Рудик еще долго лежит с открытыми глазами и прислушивается к тишине.
Хоть дом Руфы неказистый и ветхий, с низкими потолками и квадратными оконцами, но жить в нем можно. Половину избы занимает русская печь. Правда, горбатая хозяйка туда не пускает, чтобы вшей не развели. Гостей в доме не бывает, с заезжими цыганами Василий встречается на рынке или на пристани. Рудик видел и слышал, как они настойчиво звали его с собой, но тот упорно отказывался. Однажды даже махал руками и наговорил им много обидных слов на их и русском языках. Всю обратную дорогу он молчал, домой вернулся злой. Долго перебирал и мял бороду, ворочал глазами, наконец не выдержал и вдруг признался в сокровенной своей тайне:
— Они, Рудька, плохие… никудышные. Они украли у меня дочь. Она была очень красивая и совсем грамотная, умела читать книги и писать большие бумаги, она могла быть бухгалтером. Они сделали ее побирайкай, попрошайкой, может, даже воровкой. А у нее совсем другая жизнь должна быть…
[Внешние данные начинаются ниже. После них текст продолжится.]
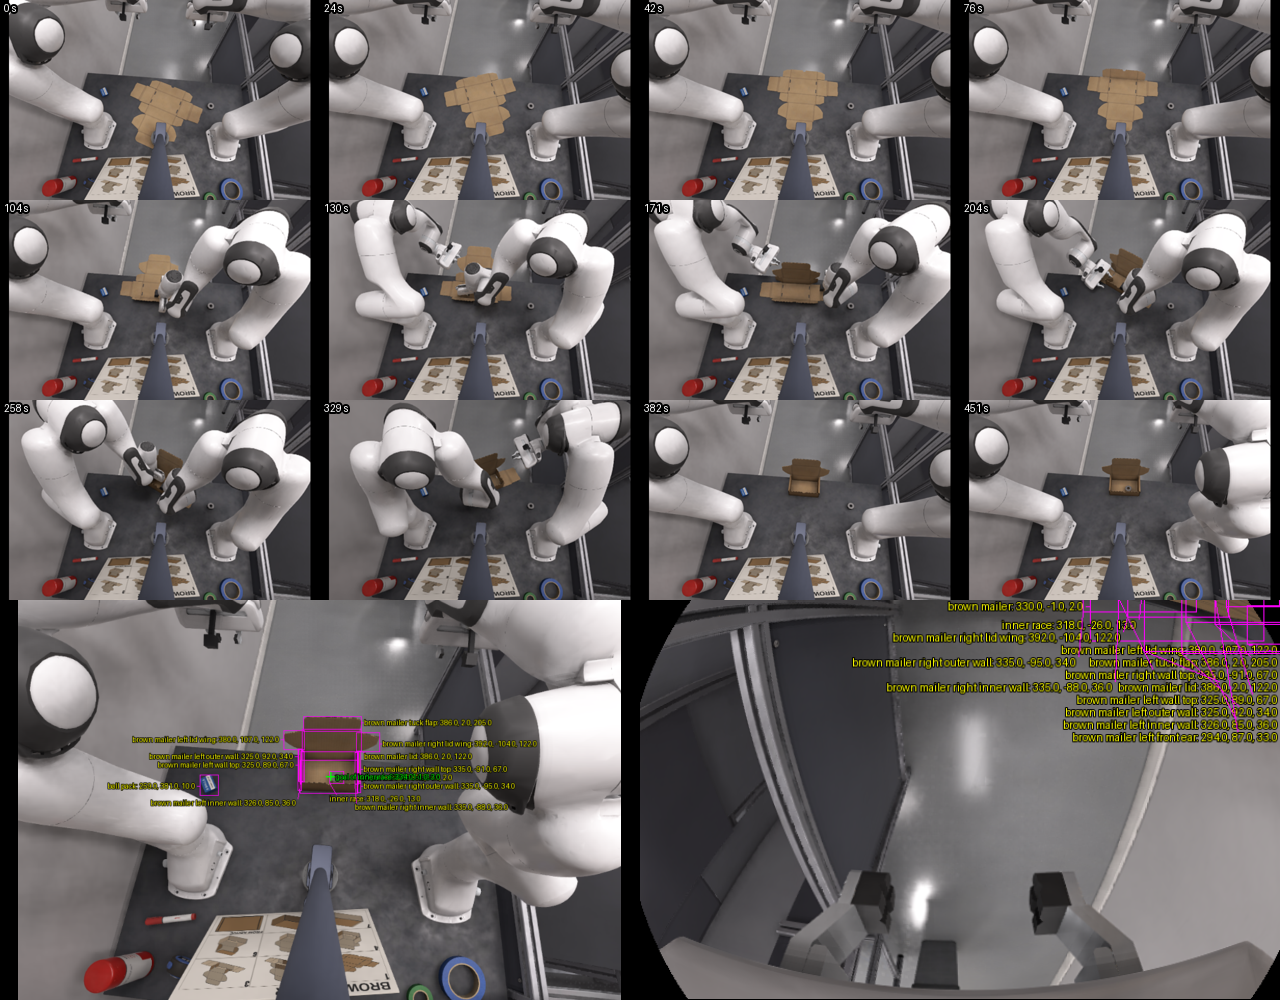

Василий говорил негромко, медленно подбирая, слова:
— Они ее увезли и спрятали, а меня выгнали взашей. Много лет я ищу свою дочь, ее звали Нюрой… Они ее погубили.
— А кто это — они? Не эти же приезжие? И не все такие, как те.
— Ты, Рудька, глупый и не знаешь обычая. У нас у всех одна кровь и одна речь. Но своей родней я их не называю… — Он молчит, потом говорит: — Тебя тогда еще на свете не было, и я был здоровый и крепкий; совсем не такой порченый старик, как нынче.
Рудику казалось, что Василий все же что-то знает о дочери, но скрывает. Может быть, знакомые цыгане весточку о ней привозили.
— Рудька, ты своим языком обо мне и моей дочери Нюре никому не болтай, а то мне еще хуже будет… Я буду искать ее всю жизнь, — строго говорит он.